Expressive arts therapy bridges the gap between the conscious and the unconscious mind. It can bring light to areas of therapy that are blocked, inhibited, and stuck, as well as bringing greater focus to those areas of concern. The primary focus is on the process, which allows a person to discover new insight and meaning that might not be achieved with traditional talk therapy. Appropriate for all ages, it can enhance a person’s emotional, spiritual, cognitive, and physical well-being. While no talent in the use of expressive arts is required, several modalities available within expressive arts therapy magnify and deepen the process.
This article will explore five common benefits associated with the use of expressive arts therapy:
- Expressive arts therapy encourages the unfolding unconscious. When working with expressive media, people often benefit from the unconscious bubbling to the surface of their awareness. Various media like painting, psychodrama, dance, and sculpting draw forth unearthed material that may not have been seen, felt, observed, or accessed in some way via talk therapy. Through letting go and getting into the creative flow, a portal is created to the process, enabling listening, watching, and observing what might not be explained through words. An example of this would be a person viewing an image and recalling a buried memory shaping their current experience. Another example would be a therapist suggesting to a person that mask-making might deepen the process of a new sub-personality. Whether the choice is a specific media (i.e. paint or sculpture) or the person’s own media (i.e. voice and movement), the process of unfolding to the unconscious material is supported as the person allows the new material to emerge.
- It informs communication between a person and their therapist. Another benefit that makes expressive arts therapy inviting is the increased depth of spoken and unspoken communication which results from the expression process and the product itself. authentic movement piece stirs additional emotion within a person’s experience, resulting in a dialogue about the new feelings that have emerged. The product can also increase or enhance the meaning, infuse additional unseen material, and provide an externalized venue for further discussion. An example of this would be a therapist supporting a person in expressing his or her grief by tapping into his or her talent as a watercolor artist and creating an abstract of his or her grief. The therapist could inquire about the use of color, line, and symbols present in the art.
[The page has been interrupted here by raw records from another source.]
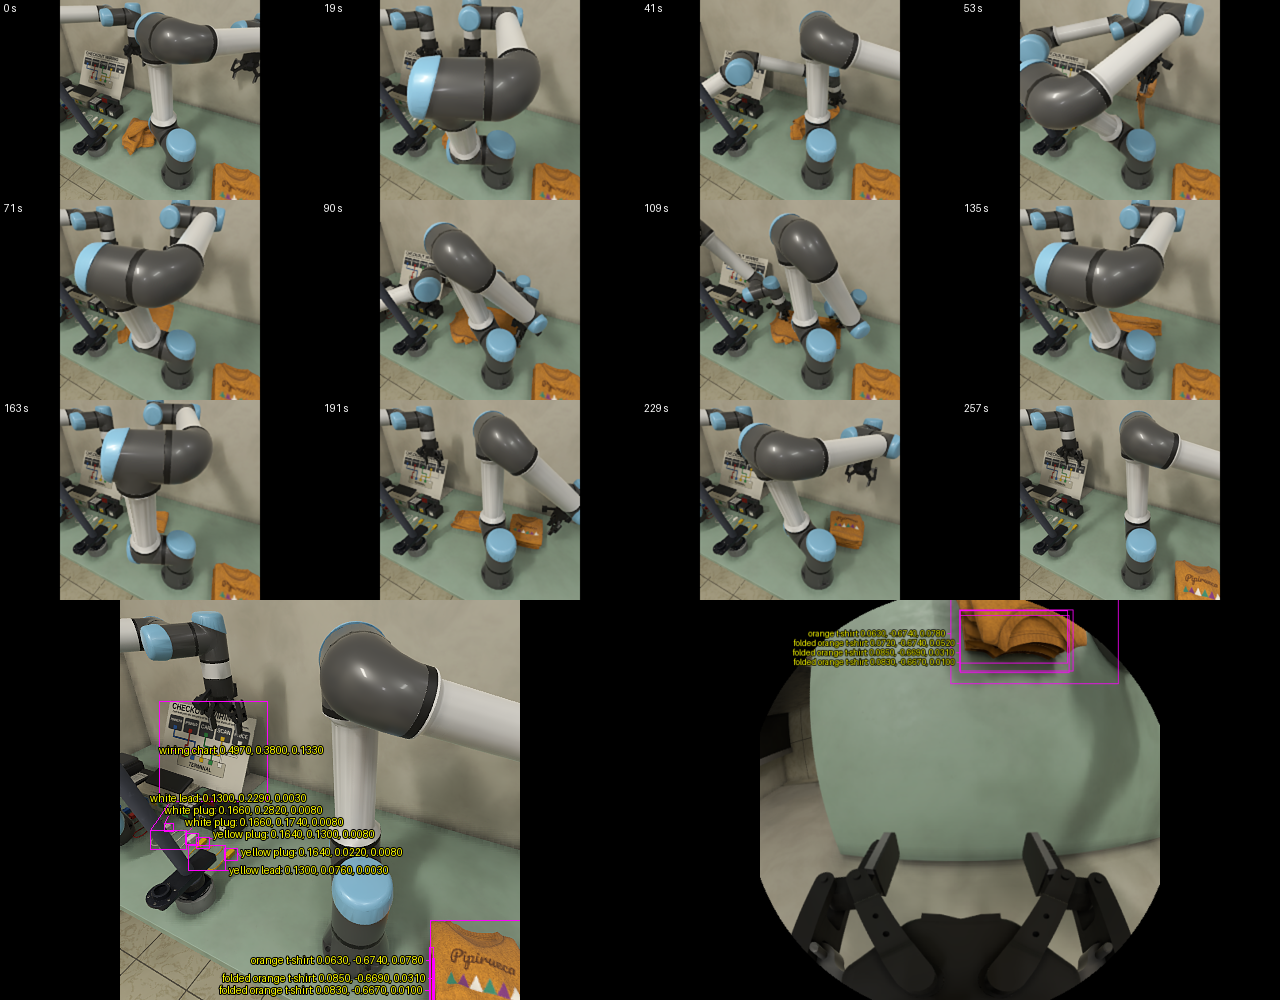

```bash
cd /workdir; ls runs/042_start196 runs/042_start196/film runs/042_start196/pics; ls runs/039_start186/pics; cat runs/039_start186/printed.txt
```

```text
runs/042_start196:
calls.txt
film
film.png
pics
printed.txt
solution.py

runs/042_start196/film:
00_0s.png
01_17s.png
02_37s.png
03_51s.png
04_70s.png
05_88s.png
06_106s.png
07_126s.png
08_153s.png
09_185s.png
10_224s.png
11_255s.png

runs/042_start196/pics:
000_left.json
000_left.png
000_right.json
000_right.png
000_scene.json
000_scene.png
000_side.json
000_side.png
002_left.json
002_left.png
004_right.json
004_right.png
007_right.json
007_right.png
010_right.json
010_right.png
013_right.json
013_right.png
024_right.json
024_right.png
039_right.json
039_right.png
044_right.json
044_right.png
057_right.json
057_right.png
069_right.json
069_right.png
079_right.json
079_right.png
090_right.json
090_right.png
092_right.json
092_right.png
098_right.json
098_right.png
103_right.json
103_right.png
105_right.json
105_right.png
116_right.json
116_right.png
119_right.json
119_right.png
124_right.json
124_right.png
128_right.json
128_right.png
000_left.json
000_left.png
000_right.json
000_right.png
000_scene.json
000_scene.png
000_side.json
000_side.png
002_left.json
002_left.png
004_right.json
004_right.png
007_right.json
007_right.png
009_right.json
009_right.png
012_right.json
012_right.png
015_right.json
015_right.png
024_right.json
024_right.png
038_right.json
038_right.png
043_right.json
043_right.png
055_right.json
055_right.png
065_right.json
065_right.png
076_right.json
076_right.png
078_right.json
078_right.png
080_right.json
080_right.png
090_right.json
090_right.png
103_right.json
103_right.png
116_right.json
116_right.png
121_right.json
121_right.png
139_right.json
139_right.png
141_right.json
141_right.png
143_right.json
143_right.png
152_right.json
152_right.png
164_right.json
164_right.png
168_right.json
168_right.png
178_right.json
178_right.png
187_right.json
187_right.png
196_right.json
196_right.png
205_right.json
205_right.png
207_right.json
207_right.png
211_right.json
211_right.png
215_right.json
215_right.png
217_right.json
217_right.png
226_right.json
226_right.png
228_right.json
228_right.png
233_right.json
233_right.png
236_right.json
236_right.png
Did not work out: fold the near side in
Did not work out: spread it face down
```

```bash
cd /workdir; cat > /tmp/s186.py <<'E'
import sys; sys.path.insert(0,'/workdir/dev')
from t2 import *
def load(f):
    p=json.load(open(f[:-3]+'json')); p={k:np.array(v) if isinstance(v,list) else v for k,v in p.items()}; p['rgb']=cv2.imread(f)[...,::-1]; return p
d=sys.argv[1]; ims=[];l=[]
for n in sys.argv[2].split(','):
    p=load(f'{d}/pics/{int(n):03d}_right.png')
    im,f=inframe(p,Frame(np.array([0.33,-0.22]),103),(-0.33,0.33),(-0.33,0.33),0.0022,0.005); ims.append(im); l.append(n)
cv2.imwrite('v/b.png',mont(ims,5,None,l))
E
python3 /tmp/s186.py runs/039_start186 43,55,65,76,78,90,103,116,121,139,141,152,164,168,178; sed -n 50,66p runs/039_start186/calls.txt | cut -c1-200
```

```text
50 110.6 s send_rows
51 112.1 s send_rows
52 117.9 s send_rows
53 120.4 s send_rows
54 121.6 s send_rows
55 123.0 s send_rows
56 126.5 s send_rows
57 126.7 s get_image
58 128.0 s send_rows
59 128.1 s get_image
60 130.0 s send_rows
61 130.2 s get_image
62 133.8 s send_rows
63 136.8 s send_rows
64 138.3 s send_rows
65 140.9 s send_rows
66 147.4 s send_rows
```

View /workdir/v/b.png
- Expressive arts therapy externalizes and gives form to unfolding material. Giving process a physical form allows a person to feel in control of their process. It can bring depth and life to feelings and images. It shines light on ambivalent feelings by externalizing them and giving them shape and color. One example is having a person draw an image of how they are currently feeling. Doing this might elicit additional information that wasn’t available to the person cognitively. Additionally, one of the benefits is externalizing the process so that a person can witness and be an observer of their own process. This is especially helpful for painful and difficult images and memories by allowing the a person to observe things from a distance. An example of this would be to have the person talk and explain their experience as if they are watching a movie. This allows them to psychically remove him or herself from the painful somatic response that might be risky in the moment.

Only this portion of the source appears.